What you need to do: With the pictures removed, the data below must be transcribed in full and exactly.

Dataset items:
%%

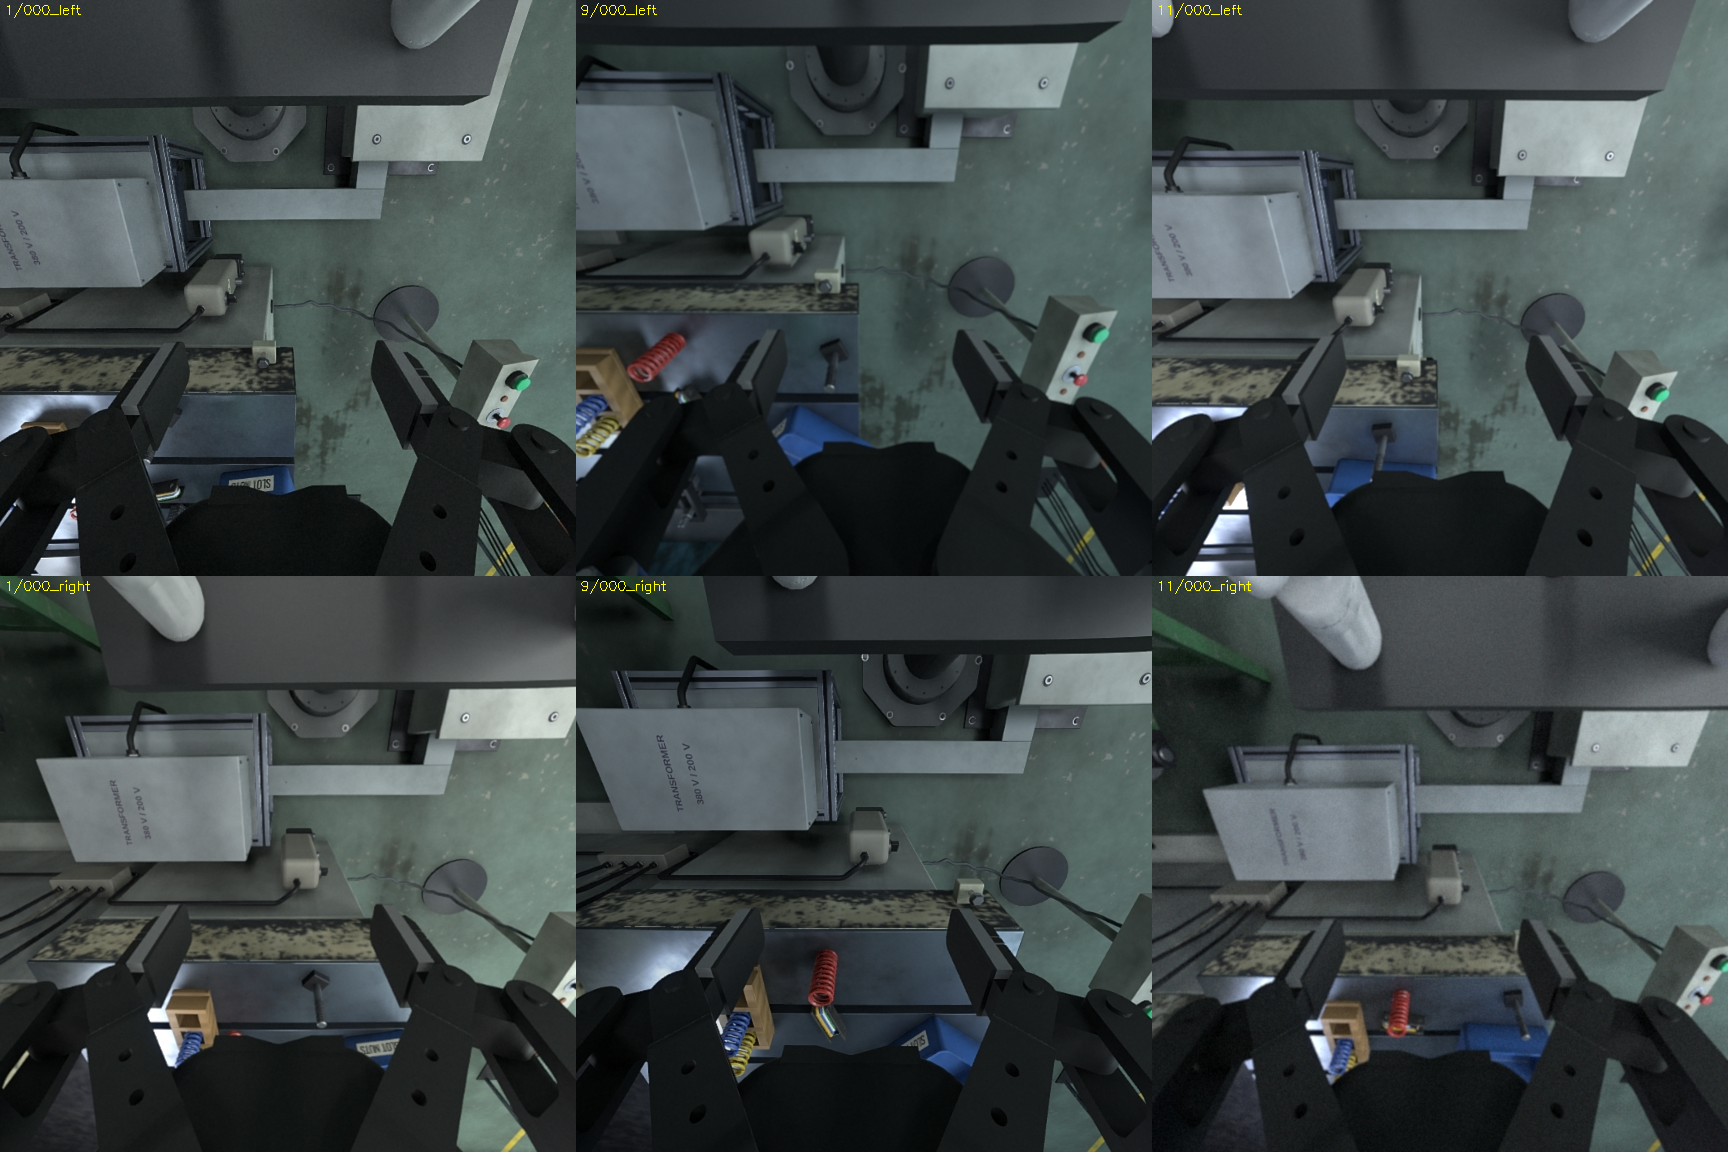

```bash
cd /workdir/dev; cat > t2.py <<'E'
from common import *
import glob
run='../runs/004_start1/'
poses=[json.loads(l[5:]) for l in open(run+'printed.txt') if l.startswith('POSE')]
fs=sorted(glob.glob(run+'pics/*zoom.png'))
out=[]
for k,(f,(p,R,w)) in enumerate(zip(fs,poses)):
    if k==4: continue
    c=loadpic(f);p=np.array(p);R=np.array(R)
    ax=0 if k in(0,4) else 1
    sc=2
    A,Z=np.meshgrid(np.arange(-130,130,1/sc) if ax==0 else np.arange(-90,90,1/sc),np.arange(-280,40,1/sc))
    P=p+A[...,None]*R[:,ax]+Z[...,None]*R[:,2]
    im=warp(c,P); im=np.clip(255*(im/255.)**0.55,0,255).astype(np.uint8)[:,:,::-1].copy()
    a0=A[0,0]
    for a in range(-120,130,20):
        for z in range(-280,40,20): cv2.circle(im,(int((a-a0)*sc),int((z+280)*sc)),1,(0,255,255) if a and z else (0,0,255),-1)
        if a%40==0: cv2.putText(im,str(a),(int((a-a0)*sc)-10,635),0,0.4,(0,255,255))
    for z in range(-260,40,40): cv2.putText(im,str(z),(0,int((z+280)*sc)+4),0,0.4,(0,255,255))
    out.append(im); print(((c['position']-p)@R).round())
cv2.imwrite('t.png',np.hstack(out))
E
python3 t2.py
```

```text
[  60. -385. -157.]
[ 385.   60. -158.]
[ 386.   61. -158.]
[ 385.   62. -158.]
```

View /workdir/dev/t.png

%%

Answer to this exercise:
```bash
cd /workdir/dev; cat > t2.py <<'E'
from common import *
import glob
run='../runs/004_start1/'
poses=[json.loads(l[5:]) for l in open(run+'printed.txt') if l.startswith('POSE')]
fs=sorted(glob.glob(run+'pics/*zoom.png'))
out=[]
for k,(f,(p,R,w)) in enumerate(zip(fs,poses)):
    if k==4: continue
    c=loadpic(f);p=np.array(p);R=np.array(R)
    ax=0 if k in(0,4) else 1
    sc=2
    A,Z=np.meshgrid(np.arange(-130,130,1/sc) if ax==0 else np.arange(-90,90,1/sc),np.arange(-280,40,1/sc))
    P=p+A[...,None]*R[:,ax]+Z[...,None]*R[:,2]
    im=warp(c,P); im=np.clip(255*(im/255.)**0.55,0,255).astype(np.uint8)[:,:,::-1].copy()
    a0=A[0,0]
    for a in range(-120,130,20):
        for z in range(-280,40,20): cv2.circle(im,(int((a-a0)*sc),int((z+280)*sc)),1,(0,255,255) if a and z else (0,0,255),-1)
        if a%40==0: cv2.putText(im,str(a),(int((a-a0)*sc)-10,635),0,0.4,(0,255,255))
    for z in range(-260,40,40): cv2.putText(im,str(z),(0,int((z+280)*sc)+4),0,0.4,(0,255,255))
    out.append(im); print(((c['position']-p)@R).round())
cv2.imwrite('t.png',np.hstack(out))
E
python3 t2.py
```

```text
[  60. -385. -157.]
[ 385.   60. -158.]
[ 386.   61. -158.]
[ 385.   62. -158.]
```

View /workdir/dev/t.png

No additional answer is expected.